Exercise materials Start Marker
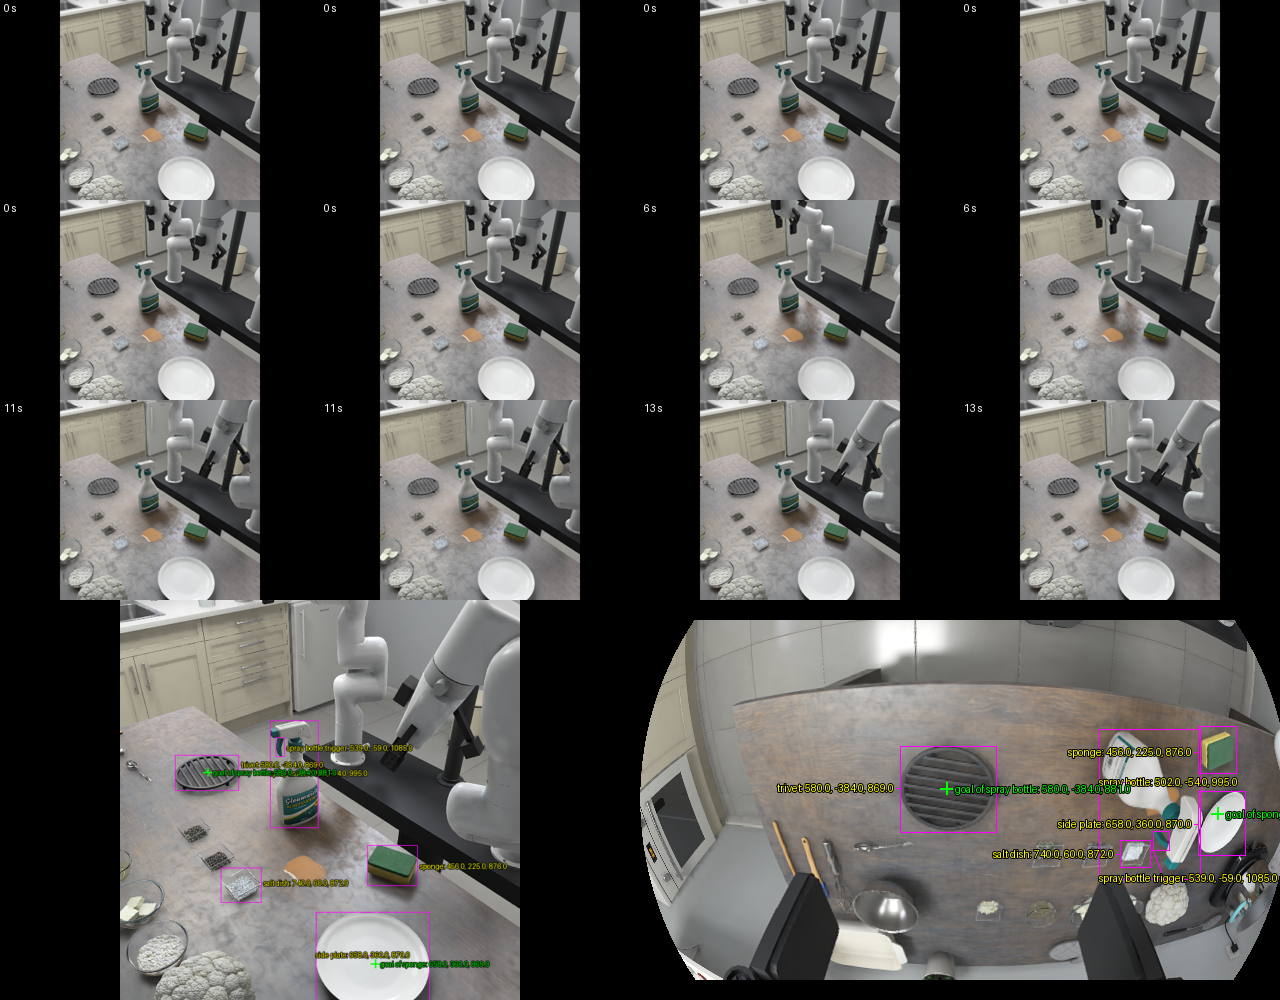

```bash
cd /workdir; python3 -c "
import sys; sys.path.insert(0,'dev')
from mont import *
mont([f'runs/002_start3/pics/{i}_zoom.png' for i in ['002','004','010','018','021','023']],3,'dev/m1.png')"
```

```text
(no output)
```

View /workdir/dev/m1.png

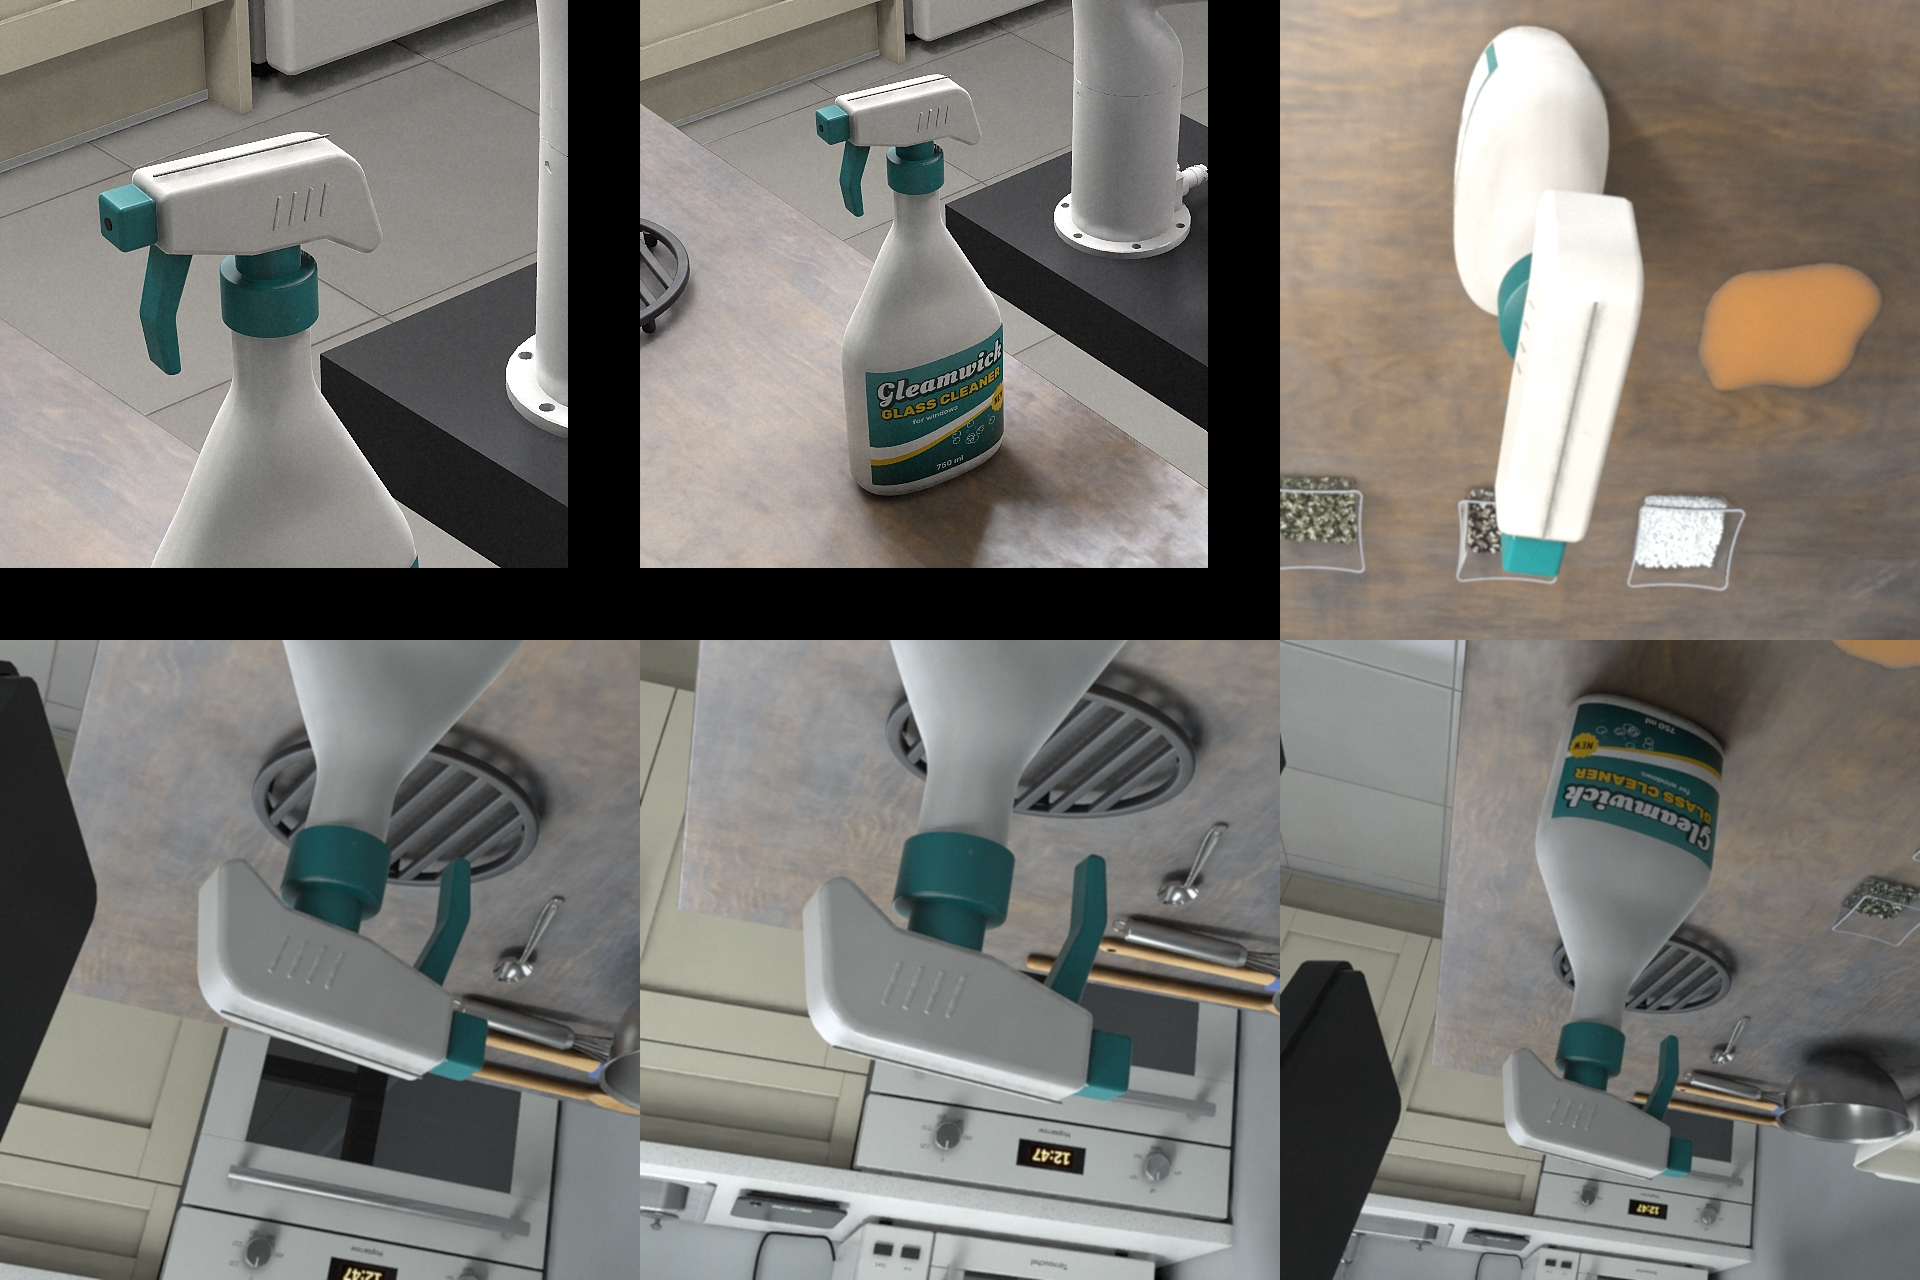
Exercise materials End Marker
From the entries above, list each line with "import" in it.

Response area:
import sys; sys.path.insert(0,'dev')
from mont import *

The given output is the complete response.